Nous autres — prisonnières, prisonniers — aimerions tellement rejoindre ce qu’il y a « dehors » — de l’autre côté des murs de la prison ! Pourtant, en-dehors de la prison, il n’y a rien sans doute : il est fort à parier que nous puissions tout au plus être transférés d’une prison à une autre, et que ce qui nous fait croire qu’il pourrait exister un « dehors à la prison », soit seulement l’expression « dehors à la prison » ! Nous observons avec perplexité les mots qui la composent, évaluons la possibilité qu’elle soit douée de sens (ce qu’elle est manifestement) du fait qu’elle se réfère en effet à quelque chose (ça, rien n’est moins sûr) ; et faute d’avoir mieux à faire, consentons à y croire. Oui, nous sommes dans une cellule, nous avons avec nous cet étrange instrument, le langage (le même dont est fait le règlement intérieur !), qui porte cette promesse — oblique, cryptée, difficile — dans laquelle nous entendons un défi ; et nous le relevons. Nous irons trouver dehors ! Et puisque nous n’avons rien d’autre que le langage, nous nous servirons de celui-ci comme d’une petite cuiller pour creuser un tunnel.
Voilà la poésie.
Qu’un prisonnier déclare fièrement que sa cuiller est politique (alors qu’elle ne lui sert qu’à rêver s’échapper de la prison commune), ou au contraire, que tel ou telle se vante d’être déjà dehors alors que tu l’entends gratter dans la cellule voisine, que t’importe ? Creuse. Si tu surprends un voisin ou une voisine, passant le plus clair de son temps à fanfaronner ou à faire la promotion de son œuvre de creusement (plutôt qu’à creuser) auprès des co-détenus — ou encore à parler de sa cuiller comme si c’était un tire-bouchon ? Creuse. Untel est très populaire, alors que son trou est tout petit ? Laisse-le jouir de son Prix du Tunnel, cela lui donne du courage ! Et si ce n’est pas le cas, si cela au contraire le détourne encore un peu de son travail, eh bien, bouche-toi les oreilles, mais creuse et souviens-toi de te méfier des prix. Si enfin ce même voisin lorgne par les barreaux pour copier, et même perfectionner, ta manière de creuser — alors quoi ? Cela le libèrera-t-il avant toi ? Je te rappelle le plus probable : que dehors ne soit qu’un fantasme ! Et si dehors existe bien, comment le fait qu’un autre s’échappe avant toi, même grâce à toi, pourrait te retarder ?

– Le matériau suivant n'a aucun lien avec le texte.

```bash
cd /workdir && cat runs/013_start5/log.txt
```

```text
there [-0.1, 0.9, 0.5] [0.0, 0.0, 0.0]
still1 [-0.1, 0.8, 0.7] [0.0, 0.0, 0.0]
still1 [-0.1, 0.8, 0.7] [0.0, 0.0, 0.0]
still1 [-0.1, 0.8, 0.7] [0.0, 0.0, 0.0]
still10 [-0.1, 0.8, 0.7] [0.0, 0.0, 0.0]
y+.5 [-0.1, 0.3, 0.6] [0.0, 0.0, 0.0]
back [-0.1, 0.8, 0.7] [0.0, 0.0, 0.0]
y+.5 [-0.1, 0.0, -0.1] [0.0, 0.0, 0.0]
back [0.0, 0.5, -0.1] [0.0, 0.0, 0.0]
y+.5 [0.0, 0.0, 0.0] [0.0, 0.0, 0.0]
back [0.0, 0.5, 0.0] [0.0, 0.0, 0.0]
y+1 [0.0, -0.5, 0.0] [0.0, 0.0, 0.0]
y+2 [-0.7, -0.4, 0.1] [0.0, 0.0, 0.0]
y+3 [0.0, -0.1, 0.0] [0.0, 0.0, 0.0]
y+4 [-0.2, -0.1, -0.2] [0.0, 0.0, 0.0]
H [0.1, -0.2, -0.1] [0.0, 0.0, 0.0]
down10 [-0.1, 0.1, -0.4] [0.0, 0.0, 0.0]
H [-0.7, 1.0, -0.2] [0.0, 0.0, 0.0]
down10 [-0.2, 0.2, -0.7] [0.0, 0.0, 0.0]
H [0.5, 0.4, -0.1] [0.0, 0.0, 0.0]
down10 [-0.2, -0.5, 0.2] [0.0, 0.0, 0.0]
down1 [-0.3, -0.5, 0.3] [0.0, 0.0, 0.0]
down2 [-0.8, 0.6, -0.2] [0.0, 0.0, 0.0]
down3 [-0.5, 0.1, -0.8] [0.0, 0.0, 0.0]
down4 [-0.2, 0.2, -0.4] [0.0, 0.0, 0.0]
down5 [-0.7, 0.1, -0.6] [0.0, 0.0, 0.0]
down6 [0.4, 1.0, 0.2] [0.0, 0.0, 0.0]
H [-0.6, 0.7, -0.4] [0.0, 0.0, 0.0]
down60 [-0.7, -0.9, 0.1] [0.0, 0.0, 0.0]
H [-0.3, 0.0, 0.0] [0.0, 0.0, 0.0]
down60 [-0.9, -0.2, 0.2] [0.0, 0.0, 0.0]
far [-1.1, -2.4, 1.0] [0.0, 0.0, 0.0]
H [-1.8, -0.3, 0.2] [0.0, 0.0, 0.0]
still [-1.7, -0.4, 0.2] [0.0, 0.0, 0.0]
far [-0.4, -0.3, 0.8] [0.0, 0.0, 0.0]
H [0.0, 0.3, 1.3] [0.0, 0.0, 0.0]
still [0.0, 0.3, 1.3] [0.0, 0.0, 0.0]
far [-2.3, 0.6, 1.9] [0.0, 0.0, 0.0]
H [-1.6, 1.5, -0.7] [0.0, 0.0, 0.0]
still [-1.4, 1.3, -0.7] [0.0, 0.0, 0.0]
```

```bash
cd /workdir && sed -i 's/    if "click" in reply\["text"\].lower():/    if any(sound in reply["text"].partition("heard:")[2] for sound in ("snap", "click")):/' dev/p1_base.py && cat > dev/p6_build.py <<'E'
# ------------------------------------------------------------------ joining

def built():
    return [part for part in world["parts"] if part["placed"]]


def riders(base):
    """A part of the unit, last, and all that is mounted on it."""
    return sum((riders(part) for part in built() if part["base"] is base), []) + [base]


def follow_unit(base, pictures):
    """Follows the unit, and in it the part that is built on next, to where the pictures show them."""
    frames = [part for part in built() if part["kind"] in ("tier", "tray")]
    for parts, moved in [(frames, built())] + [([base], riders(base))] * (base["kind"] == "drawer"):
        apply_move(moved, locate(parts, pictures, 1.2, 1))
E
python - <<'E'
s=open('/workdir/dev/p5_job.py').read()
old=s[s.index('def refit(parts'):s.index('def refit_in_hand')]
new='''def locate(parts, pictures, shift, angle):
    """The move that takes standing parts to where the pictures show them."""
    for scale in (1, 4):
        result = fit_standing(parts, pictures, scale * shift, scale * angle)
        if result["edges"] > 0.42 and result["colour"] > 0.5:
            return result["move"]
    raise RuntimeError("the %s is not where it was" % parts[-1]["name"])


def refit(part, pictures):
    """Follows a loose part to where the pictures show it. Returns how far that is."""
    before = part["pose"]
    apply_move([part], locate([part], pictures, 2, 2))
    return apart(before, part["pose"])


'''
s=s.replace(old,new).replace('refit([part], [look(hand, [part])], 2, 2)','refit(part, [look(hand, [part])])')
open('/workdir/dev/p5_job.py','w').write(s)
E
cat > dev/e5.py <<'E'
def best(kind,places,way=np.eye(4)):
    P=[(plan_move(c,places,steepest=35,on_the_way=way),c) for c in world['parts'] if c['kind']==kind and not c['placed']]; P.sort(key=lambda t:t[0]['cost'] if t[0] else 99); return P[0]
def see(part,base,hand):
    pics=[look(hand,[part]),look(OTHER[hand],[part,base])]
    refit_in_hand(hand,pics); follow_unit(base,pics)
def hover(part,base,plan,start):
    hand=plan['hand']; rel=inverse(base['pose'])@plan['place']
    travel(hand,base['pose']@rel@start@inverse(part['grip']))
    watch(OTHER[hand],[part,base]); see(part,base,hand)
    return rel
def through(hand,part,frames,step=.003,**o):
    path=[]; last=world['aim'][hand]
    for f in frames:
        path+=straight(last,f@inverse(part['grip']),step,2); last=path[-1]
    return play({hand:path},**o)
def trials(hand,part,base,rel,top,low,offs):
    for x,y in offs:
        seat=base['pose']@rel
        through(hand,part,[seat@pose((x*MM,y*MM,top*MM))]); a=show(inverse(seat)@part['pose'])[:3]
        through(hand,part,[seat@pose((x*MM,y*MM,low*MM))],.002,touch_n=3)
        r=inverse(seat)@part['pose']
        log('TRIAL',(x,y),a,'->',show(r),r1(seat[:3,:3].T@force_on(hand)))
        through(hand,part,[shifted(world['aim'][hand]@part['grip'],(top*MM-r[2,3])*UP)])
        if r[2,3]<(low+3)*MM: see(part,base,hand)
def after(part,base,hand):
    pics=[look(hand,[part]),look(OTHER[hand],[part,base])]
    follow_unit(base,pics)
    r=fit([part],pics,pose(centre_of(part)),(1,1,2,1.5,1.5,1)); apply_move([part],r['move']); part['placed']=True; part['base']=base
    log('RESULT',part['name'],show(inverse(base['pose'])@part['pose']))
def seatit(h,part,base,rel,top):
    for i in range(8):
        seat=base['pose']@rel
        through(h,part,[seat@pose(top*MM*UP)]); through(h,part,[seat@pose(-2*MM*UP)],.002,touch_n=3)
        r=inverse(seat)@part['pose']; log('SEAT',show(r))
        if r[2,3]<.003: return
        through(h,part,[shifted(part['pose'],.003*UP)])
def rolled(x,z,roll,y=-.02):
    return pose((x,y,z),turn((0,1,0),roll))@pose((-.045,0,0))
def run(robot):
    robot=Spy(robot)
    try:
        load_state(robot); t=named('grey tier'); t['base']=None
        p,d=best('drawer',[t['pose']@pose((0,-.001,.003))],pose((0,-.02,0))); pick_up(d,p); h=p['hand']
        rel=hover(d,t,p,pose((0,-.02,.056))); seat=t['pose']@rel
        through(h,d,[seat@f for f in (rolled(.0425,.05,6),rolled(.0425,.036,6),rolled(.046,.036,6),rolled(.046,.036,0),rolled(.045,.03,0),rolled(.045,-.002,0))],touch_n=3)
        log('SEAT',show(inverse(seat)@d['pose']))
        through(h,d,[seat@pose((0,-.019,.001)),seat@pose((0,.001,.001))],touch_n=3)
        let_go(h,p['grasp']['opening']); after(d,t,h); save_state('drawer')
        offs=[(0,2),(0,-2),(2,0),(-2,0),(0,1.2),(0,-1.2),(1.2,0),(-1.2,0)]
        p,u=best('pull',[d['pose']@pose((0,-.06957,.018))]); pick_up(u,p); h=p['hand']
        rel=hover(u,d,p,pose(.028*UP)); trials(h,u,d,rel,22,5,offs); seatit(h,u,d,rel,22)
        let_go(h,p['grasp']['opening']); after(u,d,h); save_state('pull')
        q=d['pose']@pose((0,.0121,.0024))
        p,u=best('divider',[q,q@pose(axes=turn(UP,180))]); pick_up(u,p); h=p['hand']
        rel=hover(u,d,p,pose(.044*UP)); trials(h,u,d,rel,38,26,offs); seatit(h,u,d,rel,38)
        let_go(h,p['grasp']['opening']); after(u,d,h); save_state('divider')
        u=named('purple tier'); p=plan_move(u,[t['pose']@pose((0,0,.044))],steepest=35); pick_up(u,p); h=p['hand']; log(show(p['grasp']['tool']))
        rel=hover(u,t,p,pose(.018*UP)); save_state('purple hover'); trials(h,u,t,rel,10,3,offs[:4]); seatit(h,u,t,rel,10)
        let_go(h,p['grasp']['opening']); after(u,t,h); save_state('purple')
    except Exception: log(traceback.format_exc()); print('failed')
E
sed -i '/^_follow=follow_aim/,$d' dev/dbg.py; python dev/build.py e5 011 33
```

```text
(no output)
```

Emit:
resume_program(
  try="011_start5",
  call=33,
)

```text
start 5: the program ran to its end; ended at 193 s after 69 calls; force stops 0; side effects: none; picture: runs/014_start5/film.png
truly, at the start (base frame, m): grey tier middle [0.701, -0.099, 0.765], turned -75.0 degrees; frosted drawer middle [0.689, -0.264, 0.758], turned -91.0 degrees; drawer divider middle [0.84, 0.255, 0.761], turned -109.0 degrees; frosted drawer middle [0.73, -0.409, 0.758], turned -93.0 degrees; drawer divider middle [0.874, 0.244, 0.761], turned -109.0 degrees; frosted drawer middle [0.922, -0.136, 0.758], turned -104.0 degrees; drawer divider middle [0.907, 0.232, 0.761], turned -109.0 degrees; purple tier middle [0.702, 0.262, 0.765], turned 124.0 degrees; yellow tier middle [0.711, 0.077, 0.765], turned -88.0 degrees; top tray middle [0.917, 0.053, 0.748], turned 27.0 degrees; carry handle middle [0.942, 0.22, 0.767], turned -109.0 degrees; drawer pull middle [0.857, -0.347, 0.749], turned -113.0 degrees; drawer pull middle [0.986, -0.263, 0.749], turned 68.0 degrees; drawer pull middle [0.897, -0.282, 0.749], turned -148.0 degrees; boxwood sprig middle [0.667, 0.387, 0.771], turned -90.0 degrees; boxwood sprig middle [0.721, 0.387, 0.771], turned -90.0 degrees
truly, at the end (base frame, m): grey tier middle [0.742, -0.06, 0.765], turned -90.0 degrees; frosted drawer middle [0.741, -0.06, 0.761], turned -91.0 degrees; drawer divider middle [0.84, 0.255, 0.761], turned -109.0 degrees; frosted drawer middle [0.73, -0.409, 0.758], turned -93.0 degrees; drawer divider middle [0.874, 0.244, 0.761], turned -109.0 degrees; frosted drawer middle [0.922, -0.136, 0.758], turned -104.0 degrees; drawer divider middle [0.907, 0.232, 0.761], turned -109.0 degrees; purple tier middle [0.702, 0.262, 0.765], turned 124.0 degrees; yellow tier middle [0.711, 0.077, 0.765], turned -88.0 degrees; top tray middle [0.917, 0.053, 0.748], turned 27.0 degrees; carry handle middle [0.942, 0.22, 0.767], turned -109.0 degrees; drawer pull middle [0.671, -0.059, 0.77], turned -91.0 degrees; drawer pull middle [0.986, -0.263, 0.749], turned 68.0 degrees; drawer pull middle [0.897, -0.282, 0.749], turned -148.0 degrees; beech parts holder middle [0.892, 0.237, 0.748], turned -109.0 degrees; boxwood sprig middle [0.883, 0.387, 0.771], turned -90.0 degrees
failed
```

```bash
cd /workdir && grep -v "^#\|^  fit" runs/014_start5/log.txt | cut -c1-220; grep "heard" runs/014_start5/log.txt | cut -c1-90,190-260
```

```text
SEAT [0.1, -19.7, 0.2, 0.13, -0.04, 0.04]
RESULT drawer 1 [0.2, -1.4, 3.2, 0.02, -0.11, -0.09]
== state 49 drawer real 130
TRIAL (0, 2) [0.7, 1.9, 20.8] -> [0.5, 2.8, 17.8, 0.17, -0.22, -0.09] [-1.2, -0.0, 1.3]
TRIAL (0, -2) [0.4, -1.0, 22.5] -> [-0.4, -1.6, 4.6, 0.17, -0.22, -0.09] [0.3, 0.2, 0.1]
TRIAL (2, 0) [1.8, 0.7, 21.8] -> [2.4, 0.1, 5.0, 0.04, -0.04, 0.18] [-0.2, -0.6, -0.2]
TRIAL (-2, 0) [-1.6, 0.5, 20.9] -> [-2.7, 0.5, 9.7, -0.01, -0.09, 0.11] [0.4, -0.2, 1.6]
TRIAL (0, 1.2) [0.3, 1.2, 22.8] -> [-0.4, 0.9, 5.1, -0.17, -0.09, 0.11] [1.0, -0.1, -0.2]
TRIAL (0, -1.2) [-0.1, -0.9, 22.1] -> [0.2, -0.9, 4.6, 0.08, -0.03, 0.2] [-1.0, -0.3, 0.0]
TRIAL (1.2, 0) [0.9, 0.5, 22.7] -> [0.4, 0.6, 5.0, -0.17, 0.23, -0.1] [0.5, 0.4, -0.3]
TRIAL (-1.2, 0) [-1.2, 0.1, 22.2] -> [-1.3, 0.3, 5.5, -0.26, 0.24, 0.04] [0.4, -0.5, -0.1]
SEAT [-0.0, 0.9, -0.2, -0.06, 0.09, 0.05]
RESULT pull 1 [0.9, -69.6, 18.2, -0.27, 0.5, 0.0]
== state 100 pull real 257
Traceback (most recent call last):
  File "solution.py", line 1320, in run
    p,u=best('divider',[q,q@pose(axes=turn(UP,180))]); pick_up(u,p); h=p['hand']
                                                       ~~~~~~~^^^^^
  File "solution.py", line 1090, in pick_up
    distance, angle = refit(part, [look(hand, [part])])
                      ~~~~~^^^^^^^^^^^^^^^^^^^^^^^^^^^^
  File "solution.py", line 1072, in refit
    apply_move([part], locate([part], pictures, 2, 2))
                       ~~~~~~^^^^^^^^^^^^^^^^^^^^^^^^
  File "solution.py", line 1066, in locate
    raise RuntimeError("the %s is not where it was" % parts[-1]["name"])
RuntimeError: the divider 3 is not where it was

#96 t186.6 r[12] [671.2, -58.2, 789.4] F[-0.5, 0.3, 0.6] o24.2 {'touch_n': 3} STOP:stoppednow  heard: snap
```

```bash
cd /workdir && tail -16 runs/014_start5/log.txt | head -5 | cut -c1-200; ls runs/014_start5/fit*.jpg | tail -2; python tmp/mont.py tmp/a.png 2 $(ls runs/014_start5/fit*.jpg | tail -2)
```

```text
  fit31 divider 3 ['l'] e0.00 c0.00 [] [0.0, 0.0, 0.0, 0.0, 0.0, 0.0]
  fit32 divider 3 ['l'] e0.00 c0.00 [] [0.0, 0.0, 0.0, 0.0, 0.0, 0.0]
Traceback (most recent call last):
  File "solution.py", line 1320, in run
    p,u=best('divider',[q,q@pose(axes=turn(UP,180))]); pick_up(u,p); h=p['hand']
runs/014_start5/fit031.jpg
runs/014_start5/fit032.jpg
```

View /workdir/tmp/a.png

(Dehors n’existe pas. Il n’empêche que tu n’auras jamais été plus libre qu’au moment où tu creusais : la seule liberté disponible était là.)
Les insultes, les procès d’intention, les querelles de chapelles laissent tout à l’esprit du troupeau, alors que l’enjeu était d’être : enfin seul. Je veux bien accorder qu’il peut y avoir quelque intérêt à la contradiction, lorsqu’opposer deux manières de creuser débouche sur une troisième manière plus efficace — la dialectique des cuillers, en somme. Intérêt purement théorique et à la théorie. Mais n’est-ce pas encore mieux lorsque l’on s’épaule, qu’on s’échange des trucs, qu’on se raconte la fois où l’on était si prêt du but… qu’on sentait presque l’odeur de l’herbe fraîche ? Les prisonniers se refilent des histoires parce qu’elles aident à y croire ; non que ce soit important d’y croire, mais parce qu’y croire aide à creuser. Cette parabole même ne vaut rien, si elle ne t’y encourage pas.
Voilà la théorie.
Creuse.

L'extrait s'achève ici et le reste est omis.